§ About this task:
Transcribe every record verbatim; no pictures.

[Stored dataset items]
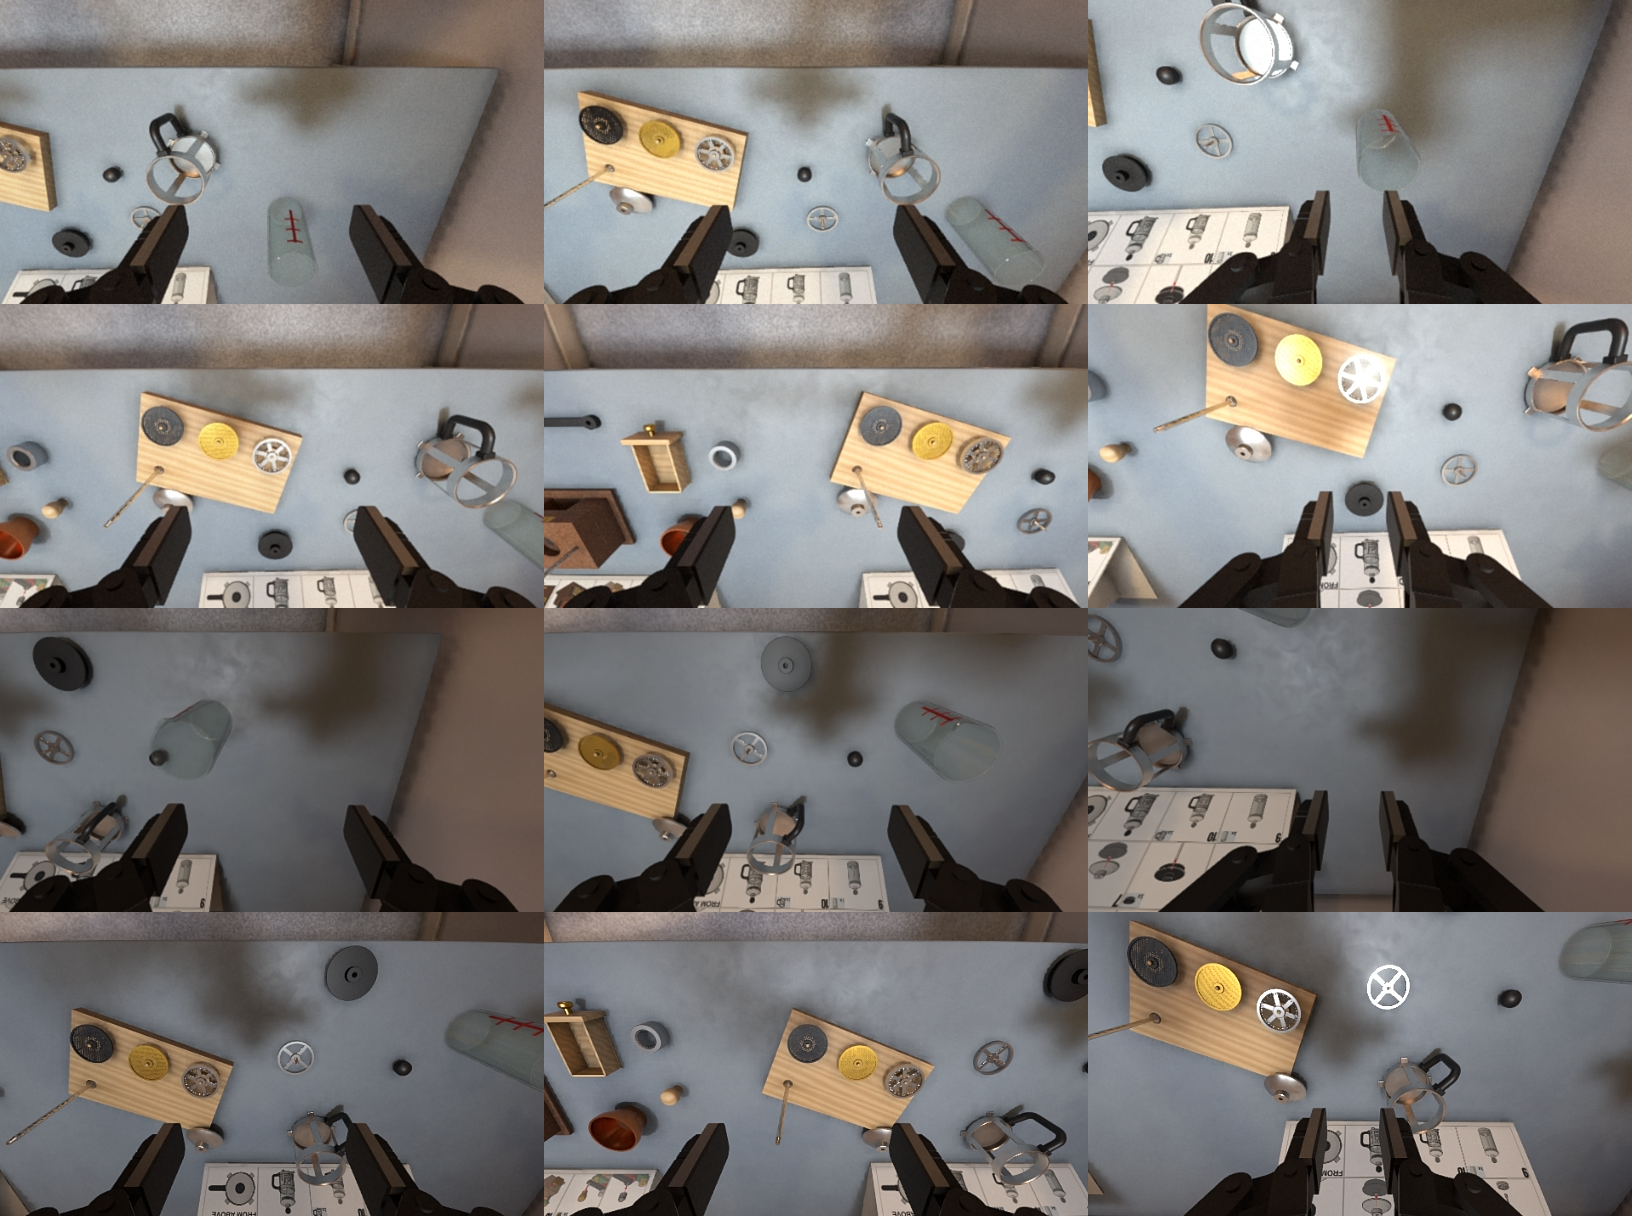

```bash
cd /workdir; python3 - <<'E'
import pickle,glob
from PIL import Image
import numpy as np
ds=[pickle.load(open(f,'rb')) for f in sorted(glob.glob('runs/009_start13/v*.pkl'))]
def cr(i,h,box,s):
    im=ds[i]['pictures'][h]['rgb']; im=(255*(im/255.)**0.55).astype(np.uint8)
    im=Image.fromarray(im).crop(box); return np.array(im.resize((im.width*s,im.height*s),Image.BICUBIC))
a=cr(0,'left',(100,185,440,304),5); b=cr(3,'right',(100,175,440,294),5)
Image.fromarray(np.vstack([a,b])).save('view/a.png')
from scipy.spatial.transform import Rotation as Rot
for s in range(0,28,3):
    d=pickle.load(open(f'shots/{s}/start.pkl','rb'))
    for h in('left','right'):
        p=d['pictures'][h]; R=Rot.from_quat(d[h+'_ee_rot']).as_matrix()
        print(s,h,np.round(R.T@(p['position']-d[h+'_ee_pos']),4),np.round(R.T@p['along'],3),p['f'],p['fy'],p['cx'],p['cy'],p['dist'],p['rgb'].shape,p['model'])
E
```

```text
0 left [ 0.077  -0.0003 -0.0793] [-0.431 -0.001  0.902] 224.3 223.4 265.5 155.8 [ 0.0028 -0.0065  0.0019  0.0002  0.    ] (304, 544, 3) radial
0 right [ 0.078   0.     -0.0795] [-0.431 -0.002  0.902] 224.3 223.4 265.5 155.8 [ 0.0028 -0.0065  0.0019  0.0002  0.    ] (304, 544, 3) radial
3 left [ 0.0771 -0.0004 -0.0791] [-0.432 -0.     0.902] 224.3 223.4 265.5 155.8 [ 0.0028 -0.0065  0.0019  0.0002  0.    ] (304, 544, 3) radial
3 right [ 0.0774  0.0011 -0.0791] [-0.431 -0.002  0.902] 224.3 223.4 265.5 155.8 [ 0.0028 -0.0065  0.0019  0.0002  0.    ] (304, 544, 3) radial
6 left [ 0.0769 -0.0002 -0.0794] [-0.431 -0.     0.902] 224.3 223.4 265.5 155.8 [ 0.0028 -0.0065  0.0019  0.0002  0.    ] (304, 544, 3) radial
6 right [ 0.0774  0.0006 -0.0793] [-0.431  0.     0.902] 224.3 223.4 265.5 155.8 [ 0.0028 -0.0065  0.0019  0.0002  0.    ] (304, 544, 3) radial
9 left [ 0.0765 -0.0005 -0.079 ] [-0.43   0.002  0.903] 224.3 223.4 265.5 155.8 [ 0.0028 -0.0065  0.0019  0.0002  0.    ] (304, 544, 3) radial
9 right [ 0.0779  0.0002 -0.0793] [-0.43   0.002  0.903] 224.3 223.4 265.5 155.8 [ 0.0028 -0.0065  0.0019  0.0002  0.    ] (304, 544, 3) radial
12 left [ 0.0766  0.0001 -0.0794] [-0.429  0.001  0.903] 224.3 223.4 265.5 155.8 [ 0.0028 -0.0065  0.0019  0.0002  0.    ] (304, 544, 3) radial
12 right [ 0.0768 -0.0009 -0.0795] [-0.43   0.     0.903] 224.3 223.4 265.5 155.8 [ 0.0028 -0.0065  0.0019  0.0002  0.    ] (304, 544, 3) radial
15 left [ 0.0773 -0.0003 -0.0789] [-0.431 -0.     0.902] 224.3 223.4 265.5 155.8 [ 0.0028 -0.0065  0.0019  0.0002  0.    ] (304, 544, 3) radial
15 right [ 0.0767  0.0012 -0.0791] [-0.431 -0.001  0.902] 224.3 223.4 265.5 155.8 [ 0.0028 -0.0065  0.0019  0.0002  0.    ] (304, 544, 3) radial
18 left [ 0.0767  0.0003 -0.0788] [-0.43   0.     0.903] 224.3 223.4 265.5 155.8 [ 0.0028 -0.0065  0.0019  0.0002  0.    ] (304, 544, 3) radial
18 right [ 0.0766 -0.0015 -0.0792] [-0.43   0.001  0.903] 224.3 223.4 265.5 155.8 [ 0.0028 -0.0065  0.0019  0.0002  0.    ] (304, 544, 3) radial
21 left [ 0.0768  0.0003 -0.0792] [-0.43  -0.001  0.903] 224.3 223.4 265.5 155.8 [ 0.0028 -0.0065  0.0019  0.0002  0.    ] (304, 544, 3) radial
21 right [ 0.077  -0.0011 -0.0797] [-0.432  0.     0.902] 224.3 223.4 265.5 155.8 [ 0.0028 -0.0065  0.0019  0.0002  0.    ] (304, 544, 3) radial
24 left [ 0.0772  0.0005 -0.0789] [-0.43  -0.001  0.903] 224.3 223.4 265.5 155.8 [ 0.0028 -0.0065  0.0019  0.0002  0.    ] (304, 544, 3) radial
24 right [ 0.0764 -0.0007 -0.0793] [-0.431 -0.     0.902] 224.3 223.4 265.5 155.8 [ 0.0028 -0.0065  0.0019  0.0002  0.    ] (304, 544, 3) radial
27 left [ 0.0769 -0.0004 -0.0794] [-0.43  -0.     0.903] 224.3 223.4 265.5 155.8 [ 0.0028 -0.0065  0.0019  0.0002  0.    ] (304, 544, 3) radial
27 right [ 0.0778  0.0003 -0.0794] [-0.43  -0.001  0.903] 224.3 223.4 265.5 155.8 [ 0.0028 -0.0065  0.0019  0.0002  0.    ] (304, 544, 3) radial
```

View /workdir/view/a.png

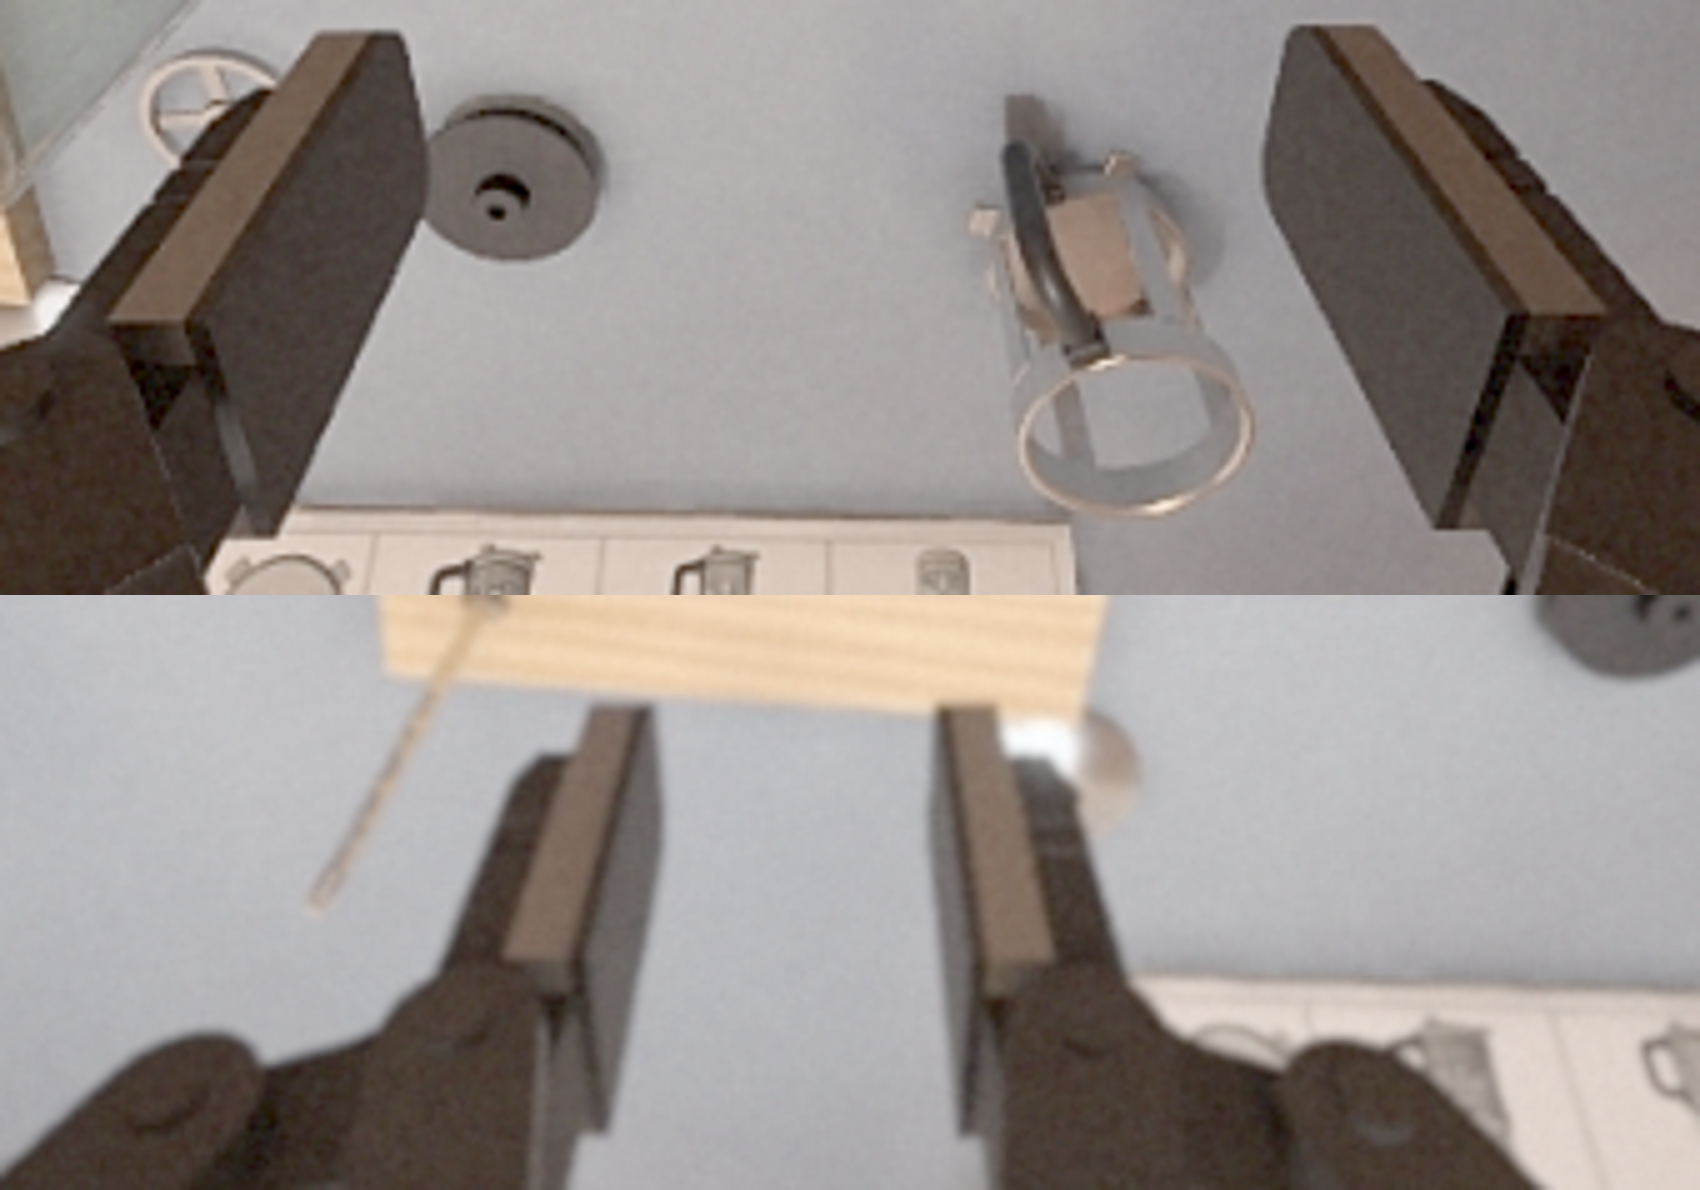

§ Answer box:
```bash
cd /workdir; python3 - <<'E'
import pickle,glob
from PIL import Image
import numpy as np
ds=[pickle.load(open(f,'rb')) for f in sorted(glob.glob('runs/009_start13/v*.pkl'))]
def cr(i,h,box,s):
    im=ds[i]['pictures'][h]['rgb']; im=(255*(im/255.)**0.55).astype(np.uint8)
    im=Image.fromarray(im).crop(box); return np.array(im.resize((im.width*s,im.height*s),Image.BICUBIC))
a=cr(0,'left',(100,185,440,304),5); b=cr(3,'right',(100,175,440,294),5)
Image.fromarray(np.vstack([a,b])).save('view/a.png')
from scipy.spatial.transform import Rotation as Rot
for s in range(0,28,3):
    d=pickle.load(open(f'shots/{s}/start.pkl','rb'))
    for h in('left','right'):
        p=d['pictures'][h]; R=Rot.from_quat(d[h+'_ee_rot']).as_matrix()
        print(s,h,np.round(R.T@(p['position']-d[h+'_ee_pos']),4),np.round(R.T@p['along'],3),p['f'],p['fy'],p['cx'],p['cy'],p['dist'],p['rgb'].shape,p['model'])
E
```

```text
0 left [ 0.077  -0.0003 -0.0793] [-0.431 -0.001  0.902] 224.3 223.4 265.5 155.8 [ 0.0028 -0.0065  0.0019  0.0002  0.    ] (304, 544, 3) radial
0 right [ 0.078   0.     -0.0795] [-0.431 -0.002  0.902] 224.3 223.4 265.5 155.8 [ 0.0028 -0.0065  0.0019  0.0002  0.    ] (304, 544, 3) radial
3 left [ 0.0771 -0.0004 -0.0791] [-0.432 -0.     0.902] 224.3 223.4 265.5 155.8 [ 0.0028 -0.0065  0.0019  0.0002  0.    ] (304, 544, 3) radial
3 right [ 0.0774  0.0011 -0.0791] [-0.431 -0.002  0.902] 224.3 223.4 265.5 155.8 [ 0.0028 -0.0065  0.0019  0.0002  0.    ] (304, 544, 3) radial
6 left [ 0.0769 -0.0002 -0.0794] [-0.431 -0.     0.902] 224.3 223.4 265.5 155.8 [ 0.0028 -0.0065  0.0019  0.0002  0.    ] (304, 544, 3) radial
6 right [ 0.0774  0.0006 -0.0793] [-0.431  0.     0.902] 224.3 223.4 265.5 155.8 [ 0.0028 -0.0065  0.0019  0.0002  0.    ] (304, 544, 3) radial
9 left [ 0.0765 -0.0005 -0.079 ] [-0.43   0.002  0.903] 224.3 223.4 265.5 155.8 [ 0.0028 -0.0065  0.0019  0.0002  0.    ] (304, 544, 3) radial
9 right [ 0.0779  0.0002 -0.0793] [-0.43   0.002  0.903] 224.3 223.4 265.5 155.8 [ 0.0028 -0.0065  0.0019  0.0002  0.    ] (304, 544, 3) radial
12 left [ 0.0766  0.0001 -0.0794] [-0.429  0.001  0.903] 224.3 223.4 265.5 155.8 [ 0.0028 -0.0065  0.0019  0.0002  0.    ] (304, 544, 3) radial
12 right [ 0.0768 -0.0009 -0.0795] [-0.43   0.     0.903] 224.3 223.4 265.5 155.8 [ 0.0028 -0.0065  0.0019  0.0002  0.    ] (304, 544, 3) radial
15 left [ 0.0773 -0.0003 -0.0789] [-0.431 -0.     0.902] 224.3 223.4 265.5 155.8 [ 0.0028 -0.0065  0.0019  0.0002  0.    ] (304, 544, 3) radial
15 right [ 0.0767  0.0012 -0.0791] [-0.431 -0.001  0.902] 224.3 223.4 265.5 155.8 [ 0.0028 -0.0065  0.0019  0.0002  0.    ] (304, 544, 3) radial
18 left [ 0.0767  0.0003 -0.0788] [-0.43   0.     0.903] 224.3 223.4 265.5 155.8 [ 0.0028 -0.0065  0.0019  0.0002  0.    ] (304, 544, 3) radial
18 right [ 0.0766 -0.0015 -0.0792] [-0.43   0.001  0.903] 224.3 223.4 265.5 155.8 [ 0.0028 -0.0065  0.0019  0.0002  0.    ] (304, 544, 3) radial
21 left [ 0.0768  0.0003 -0.0792] [-0.43  -0.001  0.903] 224.3 223.4 265.5 155.8 [ 0.0028 -0.0065  0.0019  0.0002  0.    ] (304, 544, 3) radial
21 right [ 0.077  -0.0011 -0.0797] [-0.432  0.     0.902] 224.3 223.4 265.5 155.8 [ 0.0028 -0.0065  0.0019  0.0002  0.    ] (304, 544, 3) radial
24 left [ 0.0772  0.0005 -0.0789] [-0.43  -0.001  0.903] 224.3 223.4 265.5 155.8 [ 0.0028 -0.0065  0.0019  0.0002  0.    ] (304, 544, 3) radial
24 right [ 0.0764 -0.0007 -0.0793] [-0.431 -0.     0.902] 224.3 223.4 265.5 155.8 [ 0.0028 -0.0065  0.0019  0.0002  0.    ] (304, 544, 3) radial
27 left [ 0.0769 -0.0004 -0.0794] [-0.43  -0.     0.903] 224.3 223.4 265.5 155.8 [ 0.0028 -0.0065  0.0019  0.0002  0.    ] (304, 544, 3) radial
27 right [ 0.0778  0.0003 -0.0794] [-0.43  -0.001  0.903] 224.3 223.4 265.5 155.8 [ 0.0028 -0.0065  0.0019  0.0002  0.    ] (304, 544, 3) radial
```

View /workdir/view/a.png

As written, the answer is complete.